For the first time since March 2020, the nation’s overall mortgage delinquency rate decreased from the year before. While on a local level, some areas are still struggling from job losses and natural disasters, the nation is moving in the direction of recovered financial health for borrowers.
CoreLogic, a global property information, analytics and data-enabled solutions provider, today released its monthly Loan Performance Insights report for April 2021.
For April, 4.7% of all mortgages in the U.S. were in some stage of delinquency (30 days or more past due, including those in foreclosure), representing a 1.4 percentage point decrease in delinquency compared to April 2020, when it was 6.1%. This month’s overall delinquency marks the lowest rate in a year.
To gain an accurate view of the mortgage market and loan performance health, CoreLogic examines all stages of delinquency.

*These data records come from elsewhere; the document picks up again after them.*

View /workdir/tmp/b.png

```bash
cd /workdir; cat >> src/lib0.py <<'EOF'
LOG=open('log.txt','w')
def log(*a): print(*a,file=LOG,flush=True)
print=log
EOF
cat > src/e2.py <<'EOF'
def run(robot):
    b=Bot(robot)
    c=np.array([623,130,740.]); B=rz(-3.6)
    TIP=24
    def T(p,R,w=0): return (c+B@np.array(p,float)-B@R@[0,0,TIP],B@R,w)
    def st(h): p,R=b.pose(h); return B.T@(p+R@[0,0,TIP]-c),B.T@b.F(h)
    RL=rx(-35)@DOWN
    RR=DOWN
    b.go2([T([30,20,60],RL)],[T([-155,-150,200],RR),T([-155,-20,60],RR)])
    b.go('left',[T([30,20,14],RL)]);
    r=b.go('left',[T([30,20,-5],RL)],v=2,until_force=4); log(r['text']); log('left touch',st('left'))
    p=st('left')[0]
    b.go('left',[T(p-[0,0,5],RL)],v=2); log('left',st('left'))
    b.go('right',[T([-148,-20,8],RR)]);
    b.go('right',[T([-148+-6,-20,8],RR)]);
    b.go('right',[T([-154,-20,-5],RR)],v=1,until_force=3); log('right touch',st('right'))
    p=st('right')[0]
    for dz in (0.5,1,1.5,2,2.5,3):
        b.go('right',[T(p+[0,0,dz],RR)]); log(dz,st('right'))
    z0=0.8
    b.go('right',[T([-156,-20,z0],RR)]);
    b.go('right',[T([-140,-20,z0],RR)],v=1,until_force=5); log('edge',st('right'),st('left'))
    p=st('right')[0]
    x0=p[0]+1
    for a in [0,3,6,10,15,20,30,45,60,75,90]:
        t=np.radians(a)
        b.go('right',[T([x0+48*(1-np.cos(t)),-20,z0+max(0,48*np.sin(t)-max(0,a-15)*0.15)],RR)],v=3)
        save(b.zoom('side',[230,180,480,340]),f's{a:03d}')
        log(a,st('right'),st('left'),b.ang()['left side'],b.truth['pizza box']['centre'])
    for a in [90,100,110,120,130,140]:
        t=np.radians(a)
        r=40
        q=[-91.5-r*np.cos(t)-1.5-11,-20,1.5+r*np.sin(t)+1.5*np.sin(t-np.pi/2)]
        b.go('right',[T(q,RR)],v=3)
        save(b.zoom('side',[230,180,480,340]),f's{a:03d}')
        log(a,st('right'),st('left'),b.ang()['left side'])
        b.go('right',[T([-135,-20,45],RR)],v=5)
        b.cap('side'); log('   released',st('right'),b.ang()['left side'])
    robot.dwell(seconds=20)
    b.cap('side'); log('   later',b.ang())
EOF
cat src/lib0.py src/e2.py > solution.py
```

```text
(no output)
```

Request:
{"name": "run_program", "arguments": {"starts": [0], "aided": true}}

In April 2021, the delinquency and transition rates, and their year-over-year changes, were as follows:
· Early-stage delinquencies (30 to 59 days past due): 1%, down from 4.2% in April 2020.
· Adverse delinquency (60 to 89 days past due): 0.3%, down from 0.7% in April 2020.
· Serious delinquency (90 days or more past due, including loans in foreclosure): 3.3%, up from 1.2% in April 2020.
· Foreclosure inventory rate (the share of mortgages in some stage of the foreclosure process): 0.3%, unchanged from April 2020.
· Transition rate (the share of mortgages that transitioned from current to 30 days past due): 0.6%, down from 3.4% in April 2020.
CoreLogic’s data for April 2021 reports its first year-over-year decrease and the lowest overall delinquency rate since the onset of the pandemic as job and income recovery enables more homeowners to remain or return to current mortgage payment status.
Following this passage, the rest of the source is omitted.